Andreas Altmanns ist Reporter und Reisebuchautor. Das Buch handelt von der Abrechnung mit seiner Kindheit und Jugend. A.A.'s Vater kam vom Russland-Feldzug zurück, vom Krieg verroht, zerfressen, als psychisches Wrack. Zurück in den bayrischen Wallfahrtsort Altötting, wo die Altmanns seit Generationen als Großhändler für Devotionalien (der Autor spricht geringschätzig vom "Rosenkranzhändler") tätig waren. Altmann schreibt eindringlich und intensiv, wie die Familie vom Vater terrorisiert wurde, von physischer und vor allem psychischer Gewalt, die darin gipfelte, dass er Altmanns Mutter aus dem Haus warf. Aber auch das Umfeld im erzkatholischen Altötting kriegt sein Fett ab. Lehrer, Pfarrer, alle. Rundumschlag.

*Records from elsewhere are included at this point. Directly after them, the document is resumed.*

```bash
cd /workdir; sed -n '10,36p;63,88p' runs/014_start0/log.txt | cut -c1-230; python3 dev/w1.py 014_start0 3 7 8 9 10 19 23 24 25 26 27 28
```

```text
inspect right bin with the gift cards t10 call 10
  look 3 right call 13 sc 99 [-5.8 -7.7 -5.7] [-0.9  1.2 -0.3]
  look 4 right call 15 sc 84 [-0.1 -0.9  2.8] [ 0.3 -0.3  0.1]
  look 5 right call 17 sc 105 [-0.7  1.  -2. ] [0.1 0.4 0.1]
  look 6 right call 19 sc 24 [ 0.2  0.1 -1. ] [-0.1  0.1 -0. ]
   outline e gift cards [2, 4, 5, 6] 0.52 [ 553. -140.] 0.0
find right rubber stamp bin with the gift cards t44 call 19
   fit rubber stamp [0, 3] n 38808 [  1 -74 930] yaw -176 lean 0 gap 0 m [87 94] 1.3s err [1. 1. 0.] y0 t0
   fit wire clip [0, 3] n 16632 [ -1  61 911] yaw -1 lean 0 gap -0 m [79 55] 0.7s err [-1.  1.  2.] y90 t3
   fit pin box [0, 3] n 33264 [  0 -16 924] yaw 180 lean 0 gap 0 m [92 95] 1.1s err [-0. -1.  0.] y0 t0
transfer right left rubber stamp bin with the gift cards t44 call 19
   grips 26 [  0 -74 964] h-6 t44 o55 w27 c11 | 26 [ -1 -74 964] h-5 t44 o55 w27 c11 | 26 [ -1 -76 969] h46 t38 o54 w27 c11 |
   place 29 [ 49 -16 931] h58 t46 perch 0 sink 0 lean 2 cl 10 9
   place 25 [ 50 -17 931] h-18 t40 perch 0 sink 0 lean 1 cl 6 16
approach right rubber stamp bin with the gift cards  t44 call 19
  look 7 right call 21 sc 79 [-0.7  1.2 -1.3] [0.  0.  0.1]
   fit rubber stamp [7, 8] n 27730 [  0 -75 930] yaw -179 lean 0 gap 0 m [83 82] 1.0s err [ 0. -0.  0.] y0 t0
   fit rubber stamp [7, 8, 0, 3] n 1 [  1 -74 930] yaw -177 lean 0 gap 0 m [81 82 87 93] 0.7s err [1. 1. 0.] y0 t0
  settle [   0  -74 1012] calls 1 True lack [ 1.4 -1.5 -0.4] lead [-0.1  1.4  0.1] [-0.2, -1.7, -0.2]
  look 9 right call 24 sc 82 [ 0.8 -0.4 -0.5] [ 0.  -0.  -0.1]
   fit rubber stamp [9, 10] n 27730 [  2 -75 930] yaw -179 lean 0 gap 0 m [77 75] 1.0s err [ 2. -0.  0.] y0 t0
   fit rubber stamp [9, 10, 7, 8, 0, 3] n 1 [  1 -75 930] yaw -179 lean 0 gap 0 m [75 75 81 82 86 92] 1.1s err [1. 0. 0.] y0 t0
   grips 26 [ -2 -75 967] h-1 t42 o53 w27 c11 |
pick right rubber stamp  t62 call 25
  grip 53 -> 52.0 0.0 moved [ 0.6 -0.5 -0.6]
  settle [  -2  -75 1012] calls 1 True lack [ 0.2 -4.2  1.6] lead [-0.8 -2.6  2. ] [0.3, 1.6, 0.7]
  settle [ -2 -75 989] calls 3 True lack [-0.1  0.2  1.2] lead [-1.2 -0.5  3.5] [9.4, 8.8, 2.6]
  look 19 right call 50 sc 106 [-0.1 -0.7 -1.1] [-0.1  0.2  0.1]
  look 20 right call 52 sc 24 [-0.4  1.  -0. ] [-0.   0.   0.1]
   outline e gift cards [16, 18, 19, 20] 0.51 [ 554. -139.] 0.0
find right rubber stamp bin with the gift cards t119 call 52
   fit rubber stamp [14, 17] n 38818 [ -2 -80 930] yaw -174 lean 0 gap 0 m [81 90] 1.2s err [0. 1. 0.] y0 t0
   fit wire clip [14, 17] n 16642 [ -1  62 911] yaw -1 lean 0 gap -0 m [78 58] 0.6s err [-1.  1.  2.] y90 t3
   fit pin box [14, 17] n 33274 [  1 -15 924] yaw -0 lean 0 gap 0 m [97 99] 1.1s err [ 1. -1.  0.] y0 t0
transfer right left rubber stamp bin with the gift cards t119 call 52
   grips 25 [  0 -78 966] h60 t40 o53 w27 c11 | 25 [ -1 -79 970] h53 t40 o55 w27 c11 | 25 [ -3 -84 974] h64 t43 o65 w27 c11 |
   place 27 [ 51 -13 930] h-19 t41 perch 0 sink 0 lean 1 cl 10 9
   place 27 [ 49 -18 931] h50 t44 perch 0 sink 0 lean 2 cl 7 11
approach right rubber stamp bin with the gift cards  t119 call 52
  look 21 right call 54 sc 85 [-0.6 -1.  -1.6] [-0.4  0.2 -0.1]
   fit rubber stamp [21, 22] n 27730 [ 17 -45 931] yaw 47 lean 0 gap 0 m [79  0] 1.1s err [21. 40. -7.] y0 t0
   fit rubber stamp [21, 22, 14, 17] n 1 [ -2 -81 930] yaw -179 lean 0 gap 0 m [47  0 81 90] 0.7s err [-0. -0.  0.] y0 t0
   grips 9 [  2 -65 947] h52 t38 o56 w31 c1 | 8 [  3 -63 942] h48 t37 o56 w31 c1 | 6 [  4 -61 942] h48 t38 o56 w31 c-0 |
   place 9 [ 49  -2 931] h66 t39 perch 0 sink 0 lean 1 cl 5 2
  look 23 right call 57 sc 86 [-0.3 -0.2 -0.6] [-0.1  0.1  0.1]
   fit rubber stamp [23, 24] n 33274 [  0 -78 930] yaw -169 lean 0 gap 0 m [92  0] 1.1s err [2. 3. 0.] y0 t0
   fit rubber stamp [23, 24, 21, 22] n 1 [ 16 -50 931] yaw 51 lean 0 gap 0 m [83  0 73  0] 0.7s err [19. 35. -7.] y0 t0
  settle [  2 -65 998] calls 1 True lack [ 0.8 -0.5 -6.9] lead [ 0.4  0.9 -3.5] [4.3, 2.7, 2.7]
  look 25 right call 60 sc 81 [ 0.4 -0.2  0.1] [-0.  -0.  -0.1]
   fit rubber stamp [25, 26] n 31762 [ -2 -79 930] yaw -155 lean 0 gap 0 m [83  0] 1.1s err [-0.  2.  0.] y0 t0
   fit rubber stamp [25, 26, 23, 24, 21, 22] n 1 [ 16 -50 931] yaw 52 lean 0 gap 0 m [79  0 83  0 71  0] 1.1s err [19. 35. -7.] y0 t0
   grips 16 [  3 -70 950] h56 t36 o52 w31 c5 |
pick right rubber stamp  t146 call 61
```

Hier eine kleine Leseprobe, A.A. zählt die Defizite der Beziehung seiner Eltern auf:
Eisern liefen sie durch Landschaften der Freudlosigkeit. In den elf Jahren habe ich sie nicht einmal beim Schmusen überrascht. Ihre Bilanz war ein desaströser Offenbarungseid: nie geheimnisvoll getuschelt, nie mit den Fingerspitzen die Wangen des anderen berührt, nie sich ausgelacht, nie sich angelacht, nie einen Veitstanz der Freude hingelegt, nie wild und süchtig den anderen am Hintern gefasst, nie gierig gegurrt, nie zugezwinkert, .................., nie in höchsten Tönen das Lied der Begeisterung gesungen, nie dem anderen sein Glück vermacht, nie getröstet, nie einander beschützt, nie stark wie zwei, nie stark wie Liebe, nie.
Stark gekürzt, die Aufzählung geht über eine ganze Seite. Nachzulesen auf der Homepage des Autors, als eine von 29 (!) Leseproben.
Das Buch beschreibt auch die Jugendjahre des Autors, die Flucht aus dem Elternhaus, seine Irrwege, sein vielfaches Scheitern, sein Suchen nach Sinn, nach einem Platz im Leben und endet mit seinen ersten Schreiberfolgen. A.A. ist angekommen in der Welt, hat seine Berufung gefunden. Das Reisen und Schreiben.
Die Geschichten hat er lange mit sich herumgetragen, mit der Veröffentlichung jedoch zugewartet, "damit's kein Tränensackbrevier wird".
Das Buch wird als Roman geführt. A.A. verneint jedoch, ein Romancier zu sein. "Es wäre schön, wenn ich zu Hause sitzen könnte und die Geschichten kommen zu mir. Nur leider kommen Sie nie. Ich bin Reporter, muss zu den Menschen gehen. So wie in diesem Fall zu mir selbst." Vor Drucklegung musste A.A. dem Verlag bezeugen, ja sogar beweisen, dass alles wahr ist. Denn eine einstweilige Verfügung ist teuer und aufwändig.
Kritiken:
FRANKFURTER ALLGEMEINE SONNTAGSZEITUNG:
Es ist ein Buch gegen Krieg, gegen Katholizismus, überhaupt Religion, gegen kleinstädtische Borniertheit, Bigotterie, Heuchelei, Feigheit, Verdruckstheit, Provinzmief, Kleinherzigkeit, Stumpfsinn, Gewalt. ( … ) Etwas Besseres lässt sich aus einer Scheißkindheit kaum machen.
DEUTSCHLANDRADIO KULTUR:
Ein Mahnmal gegen die Lieblosigkeit. Ein gutes Buch übers Schlechte. Und darüber, wie einer gerade noch davonkam.
Die SÜDDEUTSCHE ZEITUNG hingegen bedient ihr Publikum perfekt und sieht "ein Pamphlet von tsunamihafter Blindwütigkeit". Noch ein Grund mehr, das Buch zu lesen.